Mas, matamu itu, berhentilah menatapku seperti itu, tatapan yang langsung menghujam ke jantungku, menghentikan sejenak detak nadiku dan memporak porandakan kesadaranku. Mas, bagaimana kalau kucungkil saja kedua bola matamu itu lalu aku pakai sebagai hiasan di ruang tamu rumahku.
Mas, berhentilah menggodaku dengan sungging senyum di sudut bibirmu. Aku takut jika akalku mulai hilang lalu tanpa malu melumat bibirmu di depan kekasihmu yang pencemburu itu. Setidaknya dia akan menuduhmu tukang selingkuh, menampar wajahmu lalu pergi setelah meninggalkan bekas luka membiru.
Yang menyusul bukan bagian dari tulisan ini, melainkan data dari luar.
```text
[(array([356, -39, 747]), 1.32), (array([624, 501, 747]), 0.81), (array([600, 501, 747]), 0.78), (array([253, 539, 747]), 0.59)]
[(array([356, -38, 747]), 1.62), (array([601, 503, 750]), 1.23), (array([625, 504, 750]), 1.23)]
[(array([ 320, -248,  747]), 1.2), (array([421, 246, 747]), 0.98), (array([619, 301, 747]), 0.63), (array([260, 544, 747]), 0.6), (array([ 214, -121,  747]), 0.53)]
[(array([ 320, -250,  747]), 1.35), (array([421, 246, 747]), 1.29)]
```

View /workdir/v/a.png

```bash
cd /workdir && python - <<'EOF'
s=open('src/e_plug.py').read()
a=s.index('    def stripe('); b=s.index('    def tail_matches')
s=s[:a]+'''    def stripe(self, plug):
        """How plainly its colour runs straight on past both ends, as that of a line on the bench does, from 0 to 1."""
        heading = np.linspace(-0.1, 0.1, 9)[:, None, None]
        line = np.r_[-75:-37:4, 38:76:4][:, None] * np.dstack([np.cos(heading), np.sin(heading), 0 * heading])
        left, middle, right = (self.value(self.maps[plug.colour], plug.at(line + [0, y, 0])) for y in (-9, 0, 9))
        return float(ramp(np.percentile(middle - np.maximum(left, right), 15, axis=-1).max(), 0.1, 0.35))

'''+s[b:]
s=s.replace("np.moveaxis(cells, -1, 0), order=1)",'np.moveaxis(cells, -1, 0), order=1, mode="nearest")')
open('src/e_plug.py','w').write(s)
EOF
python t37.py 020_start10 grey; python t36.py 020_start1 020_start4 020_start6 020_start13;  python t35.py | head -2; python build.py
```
Mas, jauhkan tanganmu dari pundakku, aku malu. Aku malu jika engkau sampai tahu kalau aku tengah menikmati sentuhan sentuhanmu itu. Aku malu jika hasratku menggerakkan jari jemariku untuk menjelajah kekar tubuhmu.Â
Mas, menjauhlah dariku, bawa pergi segala pesona yang membuatku hampir gila. Bawa juga hembusan nafasmu di telinga yang membuatku mengatupkan mata dan memaksa mulutku terbuka. Pergilah Mas, pergilah sebelum engkau benar benar membuatku jatuh cinta.
Karena engkau lelaki, dan aku wanita.